Tocqueville vaut sans doute mieux que les exégèses filandreuses de ses thuriféraires libéraux d’aujourd’hui (Manent, Gauchet...) dont les interprétations changeantes selon les besoins politiques du moment leur permettent surtout l’accumulation d’un capital symbolique à faire fructifier pour conquérir et maintenir des positions dominantes dans un champ idéologico-politique où rivalisent des agents tels que des idéologues de cour, des exégètes demi-savants, des intellectuels pour médias ou des journalistes à prétentions intellectuelles. Le principal dogme tocquevillien pose « l’autonomie première des individus qui s’assemblent dans un second temps pour délibérer quant à la forme du contrat qui les réunit » (Gauchet). Cette délibération repose sur la fameuse égalité des conditions, notion surestimée par laquelle Tocqueville ne fait que prendre acte de la fin de la prééminence de l’aristocratie dans l’ordre social et politique. Elle s’accommode fort bien de l’inégalité des fortunes et n’empêche nullement de professer un solide mépris du peuple. Le libéralisme appliqué de Tocqueville tel qu’il apparaît dans ses Souvenirs, sa réaction à la révolution de 1848, son Travail sur l’Algérie, son Mémoire sur le paupérisme... est d’une navrante platitude bourgeoise.

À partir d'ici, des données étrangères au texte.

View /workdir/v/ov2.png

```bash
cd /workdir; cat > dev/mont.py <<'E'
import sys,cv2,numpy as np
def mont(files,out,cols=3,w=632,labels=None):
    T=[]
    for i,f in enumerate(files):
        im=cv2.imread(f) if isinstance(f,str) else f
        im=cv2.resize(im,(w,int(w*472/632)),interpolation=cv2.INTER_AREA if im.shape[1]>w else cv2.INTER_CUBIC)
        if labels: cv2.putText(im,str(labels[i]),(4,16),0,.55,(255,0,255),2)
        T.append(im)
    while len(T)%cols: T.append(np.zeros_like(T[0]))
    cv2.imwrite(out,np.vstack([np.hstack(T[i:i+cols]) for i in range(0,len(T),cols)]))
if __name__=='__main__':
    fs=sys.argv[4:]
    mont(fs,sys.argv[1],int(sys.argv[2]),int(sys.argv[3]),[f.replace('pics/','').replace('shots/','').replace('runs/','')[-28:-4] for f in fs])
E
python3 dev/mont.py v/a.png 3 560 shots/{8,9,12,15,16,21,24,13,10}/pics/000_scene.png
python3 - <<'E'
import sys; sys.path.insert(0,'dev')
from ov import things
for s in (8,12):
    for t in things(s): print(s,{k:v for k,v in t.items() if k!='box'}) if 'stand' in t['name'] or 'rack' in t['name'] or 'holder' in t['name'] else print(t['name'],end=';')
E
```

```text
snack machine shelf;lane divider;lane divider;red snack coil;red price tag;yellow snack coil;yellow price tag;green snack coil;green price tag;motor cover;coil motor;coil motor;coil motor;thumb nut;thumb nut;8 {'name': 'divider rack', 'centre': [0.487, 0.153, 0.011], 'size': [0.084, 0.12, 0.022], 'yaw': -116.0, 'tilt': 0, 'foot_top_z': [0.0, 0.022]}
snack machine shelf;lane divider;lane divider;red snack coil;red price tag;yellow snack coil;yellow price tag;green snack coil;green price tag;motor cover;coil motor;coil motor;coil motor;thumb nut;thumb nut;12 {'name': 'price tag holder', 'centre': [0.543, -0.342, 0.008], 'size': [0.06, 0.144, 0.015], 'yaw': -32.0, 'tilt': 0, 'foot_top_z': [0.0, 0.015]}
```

Dans le Mémoire sur le paupérisme, il argumente vigoureusement contre toute assistance officielle aux pauvres: il faut, écrit-il, avoir « le courage de contraindre à des efforts productifs la portion la plus inactive et la plus vicieuse de la population ». Il déplore qu’on ne puisse « oser laisser mourir de faim le pauvre parce que celui-ci meurt par sa faute » et appelle de ses vœux
« l’homme intrépide » qui pourrait exercer ce « terrible pouvoir »! D’ailleurs, les pauvres abusent de la charité publique tel ce vieillard à la figure « fraîche et vermeille » ou ces jeunes femmes « à l’insouciance effrontée, sans signe d’hésitation ni de pudeur, qui s’enrichissent par leurs vices mêmes », ce qui prouve bien que les secours publics facilitent « l’inconduite des femmes des basses classes »!
Sous des oripeaux de circonstances, le libéralisme reste ce que Jean-Claude Michéa, paraphrasant Marx, appelle une « apologie glaciale de l’égoïsme individuel » (L’Empire du moindre mal, 2007). Jusqu’à l’inhumanité!